★ ★ ☆ ☆ ☆
“Ramona flowers?” – Two words that entered my mind
during Rupert Sanders’ remake of Ghost in the Shell and refused to go
away, destroying any remaining chance it had of being taken seriously. Scarlett
Johansson’s perfectly arranged bangs and dyed tips echoed the look of Scott
Pilgrim Vs. The World’s manic pixie dream girl so irritably that every
accusation levelled at the films whitewashing came flooding to the forefront.
First a manga comic, then a critically revered
anime, Ghost in the Shell is a story predominantly focused on philosophical themes of humanity, identity and artificiality. Its heroine, Major
(played here by Johansson), is a human brain encased in a cyborg body, honed
and exploited by a tech corporation in near-future Japan to take down dangerous
criminals. In this version, Major begins to question her identity when repressed
memories emerge, coinciding with her attempts to apprehend criminal mastermind
Kuze (Michael Pitt).
There is no reason whatsoever that a direct live
action remake of Mamoru Oshii’s film couldn’t work: it could surpass the odd
barrier that some audiences have with anime and possibly make room for more
recent developments in the philosophical debate concerning our ever-evolving
relationship with technology. To its small credit, this new version does make
extraordinary use of contemporary digital animation, recreating the futuristic
landscape with aplomb. Cinematographer Jess Hall should be applauded for some
truly stellar work, as should composer Clint Mansell…but both deserve to have
their work attached to a far better film.
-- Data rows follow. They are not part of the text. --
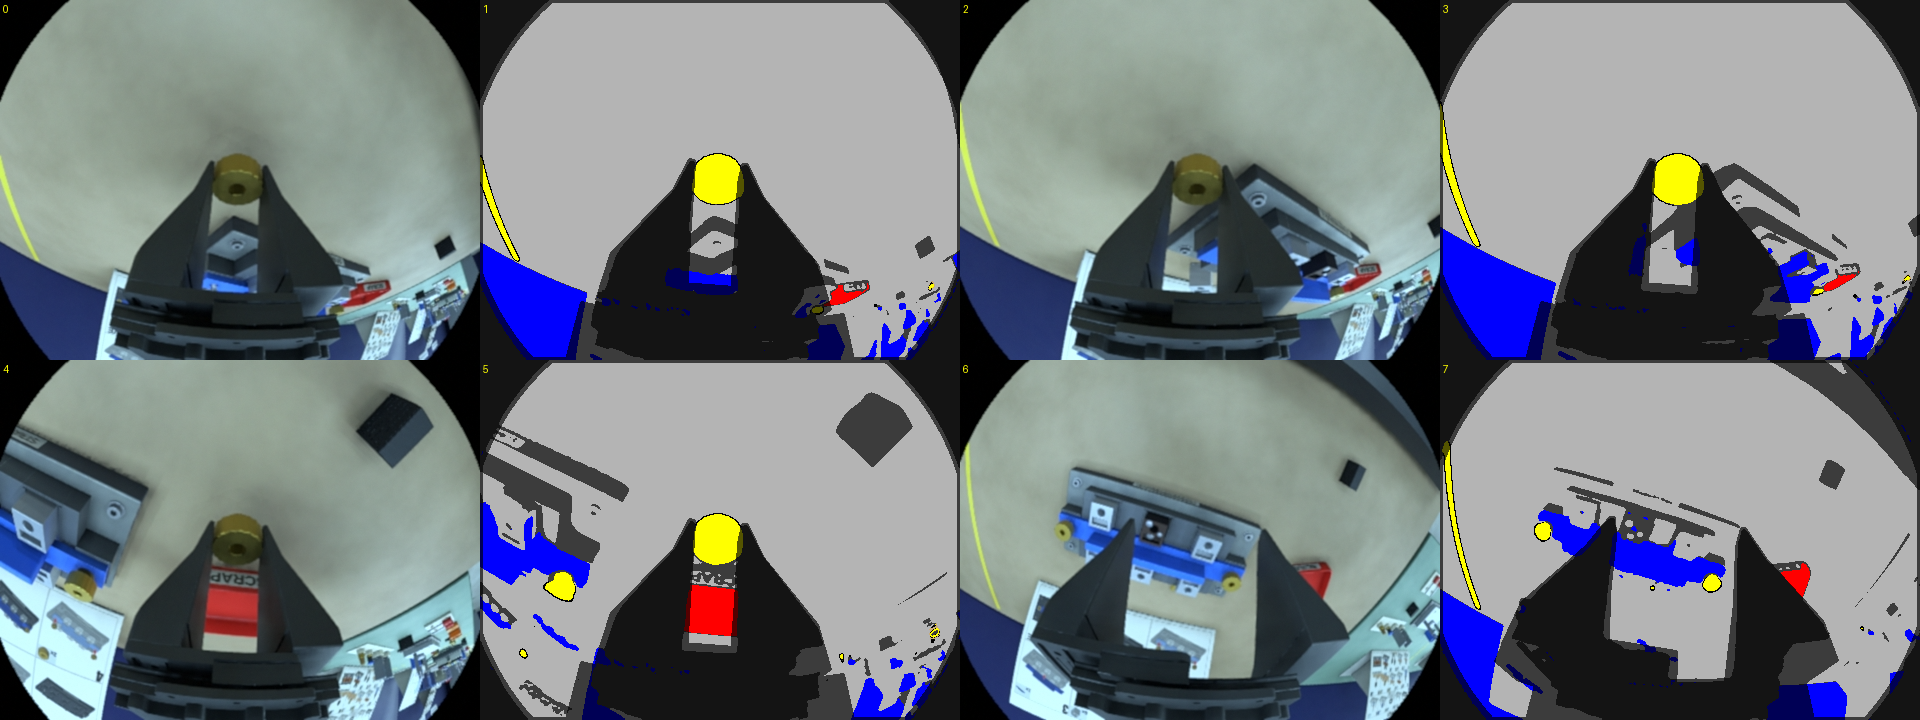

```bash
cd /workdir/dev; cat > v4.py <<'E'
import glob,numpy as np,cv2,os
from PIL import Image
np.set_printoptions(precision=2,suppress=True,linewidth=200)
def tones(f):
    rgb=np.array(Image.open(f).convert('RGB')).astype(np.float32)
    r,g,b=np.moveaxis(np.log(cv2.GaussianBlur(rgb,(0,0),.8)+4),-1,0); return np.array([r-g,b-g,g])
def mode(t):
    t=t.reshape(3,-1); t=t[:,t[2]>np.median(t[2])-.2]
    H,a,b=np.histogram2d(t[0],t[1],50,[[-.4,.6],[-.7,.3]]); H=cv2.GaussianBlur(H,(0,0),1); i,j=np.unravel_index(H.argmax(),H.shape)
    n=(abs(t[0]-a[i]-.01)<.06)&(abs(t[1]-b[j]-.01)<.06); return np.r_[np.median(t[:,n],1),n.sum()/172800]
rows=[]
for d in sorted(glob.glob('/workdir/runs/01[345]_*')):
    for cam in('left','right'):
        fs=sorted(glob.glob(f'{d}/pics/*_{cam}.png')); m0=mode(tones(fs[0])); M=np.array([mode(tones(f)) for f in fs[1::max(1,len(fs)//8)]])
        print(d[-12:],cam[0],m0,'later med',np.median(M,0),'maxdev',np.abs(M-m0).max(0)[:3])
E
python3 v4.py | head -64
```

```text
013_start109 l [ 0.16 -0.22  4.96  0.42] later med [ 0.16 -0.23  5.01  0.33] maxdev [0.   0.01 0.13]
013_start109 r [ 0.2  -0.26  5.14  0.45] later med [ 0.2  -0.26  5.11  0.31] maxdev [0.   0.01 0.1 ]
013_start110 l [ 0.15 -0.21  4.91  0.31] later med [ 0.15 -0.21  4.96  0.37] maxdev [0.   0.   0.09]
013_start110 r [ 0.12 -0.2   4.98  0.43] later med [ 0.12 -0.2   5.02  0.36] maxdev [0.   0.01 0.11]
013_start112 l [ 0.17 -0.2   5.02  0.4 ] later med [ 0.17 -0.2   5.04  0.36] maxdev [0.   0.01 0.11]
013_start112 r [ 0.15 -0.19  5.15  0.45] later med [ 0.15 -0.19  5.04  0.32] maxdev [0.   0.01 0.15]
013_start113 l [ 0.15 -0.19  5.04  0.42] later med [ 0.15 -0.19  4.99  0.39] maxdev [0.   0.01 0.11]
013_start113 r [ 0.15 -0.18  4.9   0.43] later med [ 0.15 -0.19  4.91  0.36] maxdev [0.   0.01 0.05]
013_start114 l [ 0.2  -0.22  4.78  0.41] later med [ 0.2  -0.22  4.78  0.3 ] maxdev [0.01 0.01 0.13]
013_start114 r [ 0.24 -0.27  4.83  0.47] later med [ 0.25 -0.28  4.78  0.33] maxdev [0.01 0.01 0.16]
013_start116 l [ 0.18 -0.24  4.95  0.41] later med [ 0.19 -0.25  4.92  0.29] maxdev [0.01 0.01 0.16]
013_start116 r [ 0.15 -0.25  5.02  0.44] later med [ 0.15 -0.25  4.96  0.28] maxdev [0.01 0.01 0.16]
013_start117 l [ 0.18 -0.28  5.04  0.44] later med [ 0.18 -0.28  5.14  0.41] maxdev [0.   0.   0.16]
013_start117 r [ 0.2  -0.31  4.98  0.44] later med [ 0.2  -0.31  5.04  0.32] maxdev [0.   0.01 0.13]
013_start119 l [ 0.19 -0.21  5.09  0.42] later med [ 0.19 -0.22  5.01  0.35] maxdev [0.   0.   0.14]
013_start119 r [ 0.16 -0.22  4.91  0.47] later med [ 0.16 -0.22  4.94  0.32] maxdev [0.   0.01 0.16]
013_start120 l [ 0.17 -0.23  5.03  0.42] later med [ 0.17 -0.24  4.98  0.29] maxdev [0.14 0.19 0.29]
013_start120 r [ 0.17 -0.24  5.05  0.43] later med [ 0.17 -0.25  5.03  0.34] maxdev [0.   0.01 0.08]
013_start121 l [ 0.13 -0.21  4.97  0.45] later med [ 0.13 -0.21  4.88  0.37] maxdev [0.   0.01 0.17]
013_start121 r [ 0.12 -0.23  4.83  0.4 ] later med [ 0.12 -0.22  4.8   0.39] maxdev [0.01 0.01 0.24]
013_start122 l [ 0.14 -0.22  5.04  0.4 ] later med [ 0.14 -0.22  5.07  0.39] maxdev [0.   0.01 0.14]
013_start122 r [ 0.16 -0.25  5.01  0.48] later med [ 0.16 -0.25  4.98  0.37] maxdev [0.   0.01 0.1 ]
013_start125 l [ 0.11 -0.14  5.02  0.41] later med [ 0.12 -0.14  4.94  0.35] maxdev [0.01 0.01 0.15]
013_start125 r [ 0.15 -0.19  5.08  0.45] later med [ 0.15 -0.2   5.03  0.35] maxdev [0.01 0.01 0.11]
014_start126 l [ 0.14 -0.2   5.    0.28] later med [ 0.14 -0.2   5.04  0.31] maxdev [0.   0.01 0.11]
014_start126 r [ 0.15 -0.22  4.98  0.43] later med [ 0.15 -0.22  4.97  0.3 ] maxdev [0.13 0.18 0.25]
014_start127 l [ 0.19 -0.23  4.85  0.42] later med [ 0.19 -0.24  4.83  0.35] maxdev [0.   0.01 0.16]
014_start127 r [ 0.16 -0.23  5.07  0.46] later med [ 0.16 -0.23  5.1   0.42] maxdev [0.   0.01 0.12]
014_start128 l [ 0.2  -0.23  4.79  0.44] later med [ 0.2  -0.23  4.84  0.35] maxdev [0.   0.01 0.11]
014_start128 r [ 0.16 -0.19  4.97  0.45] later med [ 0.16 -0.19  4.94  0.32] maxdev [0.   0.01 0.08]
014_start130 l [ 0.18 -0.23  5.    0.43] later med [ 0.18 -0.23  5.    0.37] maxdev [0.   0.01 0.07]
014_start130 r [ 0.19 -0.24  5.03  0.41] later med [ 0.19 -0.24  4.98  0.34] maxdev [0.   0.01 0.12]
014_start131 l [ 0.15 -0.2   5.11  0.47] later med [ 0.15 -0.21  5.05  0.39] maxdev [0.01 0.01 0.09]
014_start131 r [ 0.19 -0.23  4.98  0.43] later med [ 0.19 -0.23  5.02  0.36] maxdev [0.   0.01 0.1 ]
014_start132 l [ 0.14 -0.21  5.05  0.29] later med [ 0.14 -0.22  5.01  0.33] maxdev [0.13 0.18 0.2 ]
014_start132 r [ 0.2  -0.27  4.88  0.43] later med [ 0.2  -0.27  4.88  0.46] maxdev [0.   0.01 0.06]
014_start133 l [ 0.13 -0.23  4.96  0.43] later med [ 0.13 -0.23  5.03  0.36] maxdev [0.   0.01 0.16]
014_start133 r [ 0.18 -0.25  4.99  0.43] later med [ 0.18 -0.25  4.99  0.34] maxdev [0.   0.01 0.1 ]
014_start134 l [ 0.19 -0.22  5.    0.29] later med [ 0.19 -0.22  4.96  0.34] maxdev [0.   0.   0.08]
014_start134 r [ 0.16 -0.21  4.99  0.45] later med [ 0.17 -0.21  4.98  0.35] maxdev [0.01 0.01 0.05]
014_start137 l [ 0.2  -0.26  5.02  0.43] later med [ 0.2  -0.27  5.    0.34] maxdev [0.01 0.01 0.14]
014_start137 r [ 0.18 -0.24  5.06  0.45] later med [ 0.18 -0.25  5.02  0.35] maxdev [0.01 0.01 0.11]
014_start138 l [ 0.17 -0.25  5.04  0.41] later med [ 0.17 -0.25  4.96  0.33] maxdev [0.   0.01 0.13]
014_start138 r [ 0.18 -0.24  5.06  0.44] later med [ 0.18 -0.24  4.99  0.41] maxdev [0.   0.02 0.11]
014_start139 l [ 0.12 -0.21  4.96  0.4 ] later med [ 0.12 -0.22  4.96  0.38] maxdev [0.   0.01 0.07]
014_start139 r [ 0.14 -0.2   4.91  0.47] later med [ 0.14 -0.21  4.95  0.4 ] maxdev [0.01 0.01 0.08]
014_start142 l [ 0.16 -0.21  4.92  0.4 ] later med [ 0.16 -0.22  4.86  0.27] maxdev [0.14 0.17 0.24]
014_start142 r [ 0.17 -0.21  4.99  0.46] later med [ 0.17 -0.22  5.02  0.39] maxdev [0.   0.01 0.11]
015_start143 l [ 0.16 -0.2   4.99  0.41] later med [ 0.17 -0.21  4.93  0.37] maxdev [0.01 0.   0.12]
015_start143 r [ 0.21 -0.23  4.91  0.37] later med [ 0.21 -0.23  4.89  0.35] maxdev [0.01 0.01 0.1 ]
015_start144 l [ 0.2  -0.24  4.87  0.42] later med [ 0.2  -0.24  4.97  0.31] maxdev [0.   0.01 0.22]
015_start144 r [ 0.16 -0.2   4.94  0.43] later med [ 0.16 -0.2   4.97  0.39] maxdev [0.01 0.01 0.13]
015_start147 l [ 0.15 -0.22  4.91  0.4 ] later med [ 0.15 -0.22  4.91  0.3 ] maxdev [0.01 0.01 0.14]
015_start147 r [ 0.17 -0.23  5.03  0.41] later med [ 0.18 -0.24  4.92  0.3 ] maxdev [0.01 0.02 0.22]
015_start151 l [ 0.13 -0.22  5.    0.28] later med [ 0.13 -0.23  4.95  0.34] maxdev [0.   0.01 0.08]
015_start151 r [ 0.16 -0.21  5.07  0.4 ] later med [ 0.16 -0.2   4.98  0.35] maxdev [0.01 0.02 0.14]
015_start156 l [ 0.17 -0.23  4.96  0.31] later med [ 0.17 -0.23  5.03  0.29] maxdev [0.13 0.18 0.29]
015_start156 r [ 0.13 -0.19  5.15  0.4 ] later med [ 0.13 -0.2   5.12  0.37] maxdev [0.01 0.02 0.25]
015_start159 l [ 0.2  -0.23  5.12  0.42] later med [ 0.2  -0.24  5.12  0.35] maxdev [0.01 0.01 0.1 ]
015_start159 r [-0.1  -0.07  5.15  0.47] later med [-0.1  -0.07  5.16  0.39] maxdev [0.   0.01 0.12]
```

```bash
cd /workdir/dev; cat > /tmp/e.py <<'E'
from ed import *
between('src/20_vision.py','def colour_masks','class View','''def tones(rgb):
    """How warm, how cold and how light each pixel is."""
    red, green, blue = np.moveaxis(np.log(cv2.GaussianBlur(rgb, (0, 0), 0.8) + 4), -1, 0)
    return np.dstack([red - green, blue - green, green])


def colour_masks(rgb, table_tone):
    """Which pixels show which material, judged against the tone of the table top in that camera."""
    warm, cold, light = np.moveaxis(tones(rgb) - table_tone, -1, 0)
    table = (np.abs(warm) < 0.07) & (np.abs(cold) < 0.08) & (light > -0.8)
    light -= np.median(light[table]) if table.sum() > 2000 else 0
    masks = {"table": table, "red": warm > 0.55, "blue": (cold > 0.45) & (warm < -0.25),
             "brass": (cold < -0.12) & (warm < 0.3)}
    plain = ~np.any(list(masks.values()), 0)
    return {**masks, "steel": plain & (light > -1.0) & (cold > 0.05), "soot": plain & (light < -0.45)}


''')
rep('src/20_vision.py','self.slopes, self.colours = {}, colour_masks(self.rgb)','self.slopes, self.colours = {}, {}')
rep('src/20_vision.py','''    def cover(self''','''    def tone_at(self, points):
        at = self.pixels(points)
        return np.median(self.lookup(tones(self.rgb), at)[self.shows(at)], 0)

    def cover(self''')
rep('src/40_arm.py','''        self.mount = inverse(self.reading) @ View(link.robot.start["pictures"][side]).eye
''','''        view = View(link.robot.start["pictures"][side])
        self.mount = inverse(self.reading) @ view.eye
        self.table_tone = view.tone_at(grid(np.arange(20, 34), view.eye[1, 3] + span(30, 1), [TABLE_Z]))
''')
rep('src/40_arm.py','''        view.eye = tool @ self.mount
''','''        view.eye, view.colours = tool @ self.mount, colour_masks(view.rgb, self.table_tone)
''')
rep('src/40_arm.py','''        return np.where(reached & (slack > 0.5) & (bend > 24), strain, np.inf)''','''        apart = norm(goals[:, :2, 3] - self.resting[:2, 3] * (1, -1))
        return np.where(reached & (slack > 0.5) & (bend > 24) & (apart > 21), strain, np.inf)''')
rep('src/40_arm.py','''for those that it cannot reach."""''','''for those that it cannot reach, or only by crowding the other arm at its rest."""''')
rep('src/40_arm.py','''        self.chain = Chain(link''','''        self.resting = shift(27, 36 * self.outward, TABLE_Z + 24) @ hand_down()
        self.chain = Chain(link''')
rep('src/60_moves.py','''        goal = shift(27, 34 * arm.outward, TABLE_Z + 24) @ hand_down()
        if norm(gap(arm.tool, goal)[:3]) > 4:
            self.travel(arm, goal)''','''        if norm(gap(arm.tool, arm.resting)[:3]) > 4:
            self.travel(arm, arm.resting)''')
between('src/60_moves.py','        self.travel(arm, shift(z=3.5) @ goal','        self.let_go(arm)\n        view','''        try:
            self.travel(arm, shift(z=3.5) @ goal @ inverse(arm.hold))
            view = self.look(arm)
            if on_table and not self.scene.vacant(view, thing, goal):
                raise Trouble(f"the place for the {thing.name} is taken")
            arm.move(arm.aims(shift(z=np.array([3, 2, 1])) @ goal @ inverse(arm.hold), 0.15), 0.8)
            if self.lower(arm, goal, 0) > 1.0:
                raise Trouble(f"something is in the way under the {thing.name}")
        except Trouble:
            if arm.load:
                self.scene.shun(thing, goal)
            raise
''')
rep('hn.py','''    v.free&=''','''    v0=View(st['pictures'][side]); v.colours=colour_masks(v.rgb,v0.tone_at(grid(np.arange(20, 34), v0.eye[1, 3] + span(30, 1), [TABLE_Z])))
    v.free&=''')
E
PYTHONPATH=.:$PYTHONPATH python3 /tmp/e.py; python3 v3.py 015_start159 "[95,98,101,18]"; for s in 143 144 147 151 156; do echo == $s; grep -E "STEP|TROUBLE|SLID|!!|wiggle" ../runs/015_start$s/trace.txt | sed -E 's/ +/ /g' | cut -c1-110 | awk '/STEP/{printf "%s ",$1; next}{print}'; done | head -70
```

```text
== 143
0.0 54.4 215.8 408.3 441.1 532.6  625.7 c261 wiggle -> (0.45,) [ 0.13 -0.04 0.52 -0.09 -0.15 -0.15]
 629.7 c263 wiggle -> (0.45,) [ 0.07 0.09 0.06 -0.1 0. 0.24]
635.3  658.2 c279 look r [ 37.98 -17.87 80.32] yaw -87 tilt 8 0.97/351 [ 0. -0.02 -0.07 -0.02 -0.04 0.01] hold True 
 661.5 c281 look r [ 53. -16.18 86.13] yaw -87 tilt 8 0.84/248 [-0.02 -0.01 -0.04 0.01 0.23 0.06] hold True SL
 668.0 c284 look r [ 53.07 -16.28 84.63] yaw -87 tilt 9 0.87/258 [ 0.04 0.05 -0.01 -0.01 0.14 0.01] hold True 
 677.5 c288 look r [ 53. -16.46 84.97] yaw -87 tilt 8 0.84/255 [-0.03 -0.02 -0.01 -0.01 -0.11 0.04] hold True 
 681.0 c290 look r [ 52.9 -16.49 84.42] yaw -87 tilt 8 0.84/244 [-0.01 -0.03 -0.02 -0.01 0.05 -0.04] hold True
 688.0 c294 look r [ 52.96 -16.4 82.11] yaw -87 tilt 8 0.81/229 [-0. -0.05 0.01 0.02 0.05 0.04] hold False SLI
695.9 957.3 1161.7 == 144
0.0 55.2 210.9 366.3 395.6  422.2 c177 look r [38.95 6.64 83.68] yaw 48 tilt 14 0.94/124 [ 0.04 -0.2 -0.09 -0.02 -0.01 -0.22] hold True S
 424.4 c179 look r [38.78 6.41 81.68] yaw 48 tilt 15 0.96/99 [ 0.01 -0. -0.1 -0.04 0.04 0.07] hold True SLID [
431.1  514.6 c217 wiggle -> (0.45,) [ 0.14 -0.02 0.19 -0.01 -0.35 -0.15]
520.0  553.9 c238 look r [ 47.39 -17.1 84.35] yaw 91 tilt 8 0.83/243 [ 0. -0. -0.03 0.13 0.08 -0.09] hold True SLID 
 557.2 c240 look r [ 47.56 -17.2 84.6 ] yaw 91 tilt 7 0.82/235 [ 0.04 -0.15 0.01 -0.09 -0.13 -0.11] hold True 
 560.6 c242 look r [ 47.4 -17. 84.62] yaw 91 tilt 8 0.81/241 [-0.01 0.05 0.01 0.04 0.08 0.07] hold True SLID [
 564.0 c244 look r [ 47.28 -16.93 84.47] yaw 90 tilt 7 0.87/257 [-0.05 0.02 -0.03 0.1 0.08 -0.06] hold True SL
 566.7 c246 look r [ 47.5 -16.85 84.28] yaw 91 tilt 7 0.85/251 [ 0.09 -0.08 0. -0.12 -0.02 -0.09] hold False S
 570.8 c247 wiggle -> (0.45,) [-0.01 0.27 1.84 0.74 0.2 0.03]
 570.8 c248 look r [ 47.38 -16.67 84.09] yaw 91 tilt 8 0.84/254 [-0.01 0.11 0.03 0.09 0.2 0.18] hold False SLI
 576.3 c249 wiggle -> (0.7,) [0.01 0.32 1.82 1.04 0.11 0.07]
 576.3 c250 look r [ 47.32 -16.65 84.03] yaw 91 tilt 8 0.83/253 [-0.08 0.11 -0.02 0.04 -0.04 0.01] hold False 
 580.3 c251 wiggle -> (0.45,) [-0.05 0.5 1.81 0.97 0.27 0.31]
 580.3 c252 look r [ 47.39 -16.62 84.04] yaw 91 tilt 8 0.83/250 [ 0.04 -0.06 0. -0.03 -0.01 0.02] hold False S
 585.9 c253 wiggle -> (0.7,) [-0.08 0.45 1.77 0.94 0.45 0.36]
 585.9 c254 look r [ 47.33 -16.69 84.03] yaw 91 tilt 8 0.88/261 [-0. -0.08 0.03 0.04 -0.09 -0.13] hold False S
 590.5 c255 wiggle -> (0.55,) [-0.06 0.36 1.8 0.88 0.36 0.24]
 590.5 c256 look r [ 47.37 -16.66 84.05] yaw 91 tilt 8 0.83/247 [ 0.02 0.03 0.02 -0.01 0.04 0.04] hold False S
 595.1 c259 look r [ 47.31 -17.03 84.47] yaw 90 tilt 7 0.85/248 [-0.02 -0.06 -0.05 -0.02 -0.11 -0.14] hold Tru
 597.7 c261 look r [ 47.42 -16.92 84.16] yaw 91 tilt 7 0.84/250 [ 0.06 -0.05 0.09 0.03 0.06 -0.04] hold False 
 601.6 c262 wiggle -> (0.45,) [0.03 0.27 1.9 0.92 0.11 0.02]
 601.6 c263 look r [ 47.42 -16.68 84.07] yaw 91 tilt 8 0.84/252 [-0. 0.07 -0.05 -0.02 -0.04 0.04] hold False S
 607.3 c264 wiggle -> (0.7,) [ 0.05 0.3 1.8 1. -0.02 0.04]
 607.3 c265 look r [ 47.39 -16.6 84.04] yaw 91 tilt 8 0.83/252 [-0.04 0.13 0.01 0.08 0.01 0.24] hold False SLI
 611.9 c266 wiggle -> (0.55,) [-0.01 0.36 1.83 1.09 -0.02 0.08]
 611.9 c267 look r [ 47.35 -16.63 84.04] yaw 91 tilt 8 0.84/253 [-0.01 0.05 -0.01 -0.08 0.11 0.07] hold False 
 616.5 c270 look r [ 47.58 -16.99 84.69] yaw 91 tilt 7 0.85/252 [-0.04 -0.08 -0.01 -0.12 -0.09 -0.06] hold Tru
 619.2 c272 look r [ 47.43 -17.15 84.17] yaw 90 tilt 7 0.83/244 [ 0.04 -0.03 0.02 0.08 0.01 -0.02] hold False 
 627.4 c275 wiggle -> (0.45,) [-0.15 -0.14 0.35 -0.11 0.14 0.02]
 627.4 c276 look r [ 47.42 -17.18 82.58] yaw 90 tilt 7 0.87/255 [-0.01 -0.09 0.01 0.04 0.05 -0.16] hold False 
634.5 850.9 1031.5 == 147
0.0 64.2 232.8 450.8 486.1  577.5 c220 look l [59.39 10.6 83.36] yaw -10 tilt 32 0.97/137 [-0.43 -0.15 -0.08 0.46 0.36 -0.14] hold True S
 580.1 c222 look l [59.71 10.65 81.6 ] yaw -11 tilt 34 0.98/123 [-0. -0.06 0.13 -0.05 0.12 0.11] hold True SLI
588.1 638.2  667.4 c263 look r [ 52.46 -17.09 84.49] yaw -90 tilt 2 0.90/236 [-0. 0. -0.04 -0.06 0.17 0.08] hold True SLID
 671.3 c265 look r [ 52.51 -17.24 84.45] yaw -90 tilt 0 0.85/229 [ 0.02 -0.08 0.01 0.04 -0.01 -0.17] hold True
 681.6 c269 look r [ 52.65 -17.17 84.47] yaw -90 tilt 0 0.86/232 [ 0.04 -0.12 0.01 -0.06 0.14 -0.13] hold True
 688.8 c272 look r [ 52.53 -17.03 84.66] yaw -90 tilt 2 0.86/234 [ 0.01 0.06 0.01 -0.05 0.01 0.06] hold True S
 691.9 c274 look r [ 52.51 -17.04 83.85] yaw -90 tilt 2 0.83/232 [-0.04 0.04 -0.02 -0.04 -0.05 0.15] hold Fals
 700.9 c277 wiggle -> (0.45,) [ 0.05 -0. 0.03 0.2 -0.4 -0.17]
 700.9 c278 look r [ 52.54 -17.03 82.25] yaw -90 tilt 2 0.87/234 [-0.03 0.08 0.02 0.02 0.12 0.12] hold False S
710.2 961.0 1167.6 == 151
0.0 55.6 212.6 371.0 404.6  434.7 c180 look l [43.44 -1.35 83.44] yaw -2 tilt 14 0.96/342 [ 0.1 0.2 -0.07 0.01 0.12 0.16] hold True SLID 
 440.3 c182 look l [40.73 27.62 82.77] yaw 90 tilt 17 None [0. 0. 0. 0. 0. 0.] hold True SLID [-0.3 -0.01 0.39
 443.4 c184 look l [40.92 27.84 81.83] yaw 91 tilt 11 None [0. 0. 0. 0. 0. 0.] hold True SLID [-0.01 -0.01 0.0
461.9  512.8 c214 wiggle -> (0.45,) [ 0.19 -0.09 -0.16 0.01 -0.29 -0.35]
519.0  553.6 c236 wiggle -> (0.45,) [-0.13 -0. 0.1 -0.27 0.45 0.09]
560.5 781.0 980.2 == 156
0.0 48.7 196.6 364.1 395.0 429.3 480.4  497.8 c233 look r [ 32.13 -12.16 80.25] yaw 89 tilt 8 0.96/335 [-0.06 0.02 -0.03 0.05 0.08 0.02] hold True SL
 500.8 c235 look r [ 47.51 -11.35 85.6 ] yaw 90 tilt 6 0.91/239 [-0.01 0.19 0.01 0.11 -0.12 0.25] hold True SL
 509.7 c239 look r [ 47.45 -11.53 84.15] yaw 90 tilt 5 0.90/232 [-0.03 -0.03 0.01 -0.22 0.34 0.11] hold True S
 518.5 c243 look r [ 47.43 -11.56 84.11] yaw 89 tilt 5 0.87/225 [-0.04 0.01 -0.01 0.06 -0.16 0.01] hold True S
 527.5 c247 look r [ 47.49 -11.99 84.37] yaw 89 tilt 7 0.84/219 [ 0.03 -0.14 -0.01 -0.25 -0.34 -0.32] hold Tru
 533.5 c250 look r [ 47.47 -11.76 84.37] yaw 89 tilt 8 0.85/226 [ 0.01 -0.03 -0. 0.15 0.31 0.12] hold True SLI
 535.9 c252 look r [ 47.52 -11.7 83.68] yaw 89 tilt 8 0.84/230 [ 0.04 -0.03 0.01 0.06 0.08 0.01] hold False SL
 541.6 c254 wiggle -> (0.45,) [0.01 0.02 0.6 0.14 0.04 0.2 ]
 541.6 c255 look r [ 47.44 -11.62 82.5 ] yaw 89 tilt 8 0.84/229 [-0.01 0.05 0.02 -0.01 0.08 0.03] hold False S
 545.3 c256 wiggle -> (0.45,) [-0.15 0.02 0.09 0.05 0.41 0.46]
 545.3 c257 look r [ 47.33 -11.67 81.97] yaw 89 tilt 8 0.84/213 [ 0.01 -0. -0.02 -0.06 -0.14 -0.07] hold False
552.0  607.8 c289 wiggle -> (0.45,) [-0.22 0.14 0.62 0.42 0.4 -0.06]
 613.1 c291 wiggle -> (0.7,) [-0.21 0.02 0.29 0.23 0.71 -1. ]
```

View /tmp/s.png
Anyone who’s seen the 1995 animation will be left exasperated
by the film’s spoon-feeding approach, and new audiences will gain little they
cannot find in other, far worthier films. Screenwriters Jamie Moss, William
Wheeler and Ehren Kruger shy away from doing anything that might remotely
challenge an audience with the fervour of a vampire shunning daylight. What
philosophical statements the film does exude are unoriginal at best, and issued
with the grace and volume of a foghorn at worst. “What we do is what defines
us”, Major blankly mutters to camera, simultaneously stealing the central
thesis of Batman Begins and condemning the film by its own mouth as
shallow and second-rate.
Not content with merely turning a treatise on what
it means to be human into just another “asset out of containment” thriller, Ghost in the Shell also turns iconic
characters into replaceable archetypes. Besides the obvious crime of casting a
white woman in a decidedly Asian role, conscripting Johansson as another
physically perfect but morally dubious killing machine is a thoroughly
uninspired move, and it shows. Pilou Asbæk does what he can as Major’s
sidekick, Batou, but is often lost in the scenery. Takeshi Kitano (the one
Asian actor in the main cast) brings his usual gravitas despite an underwritten
role, but Juliette Binoche (playing the Doctor behind Majors mechanical
enhancements) looks plain bored.
In all fairness, I think I’d have given up trying
long before her when presented with such a predictable script. Empty platitudes
aside, it’s just a bit insulting to have everything laid out so blindingly: for
some reason, Batou’s cybernetic eyes have a backstory, and the telepathic
communication between augmented humans are directly referred to as “thought-comms”.
Those odd, unexplained elements that helped the original stand out have been
muted by the heavy-handed exposition one would expect from a prequel, not an
outright remake.
The action sequences carry some swirling neon
elegance and the overall construction is solid (its vision of the future
possibly outstripping the as-yet unreleased Blade
Runner 2049), but there’s just no escaping Ghost in the Shell’s unforgivable
whitewashing and sheer intellectual bankruptcy.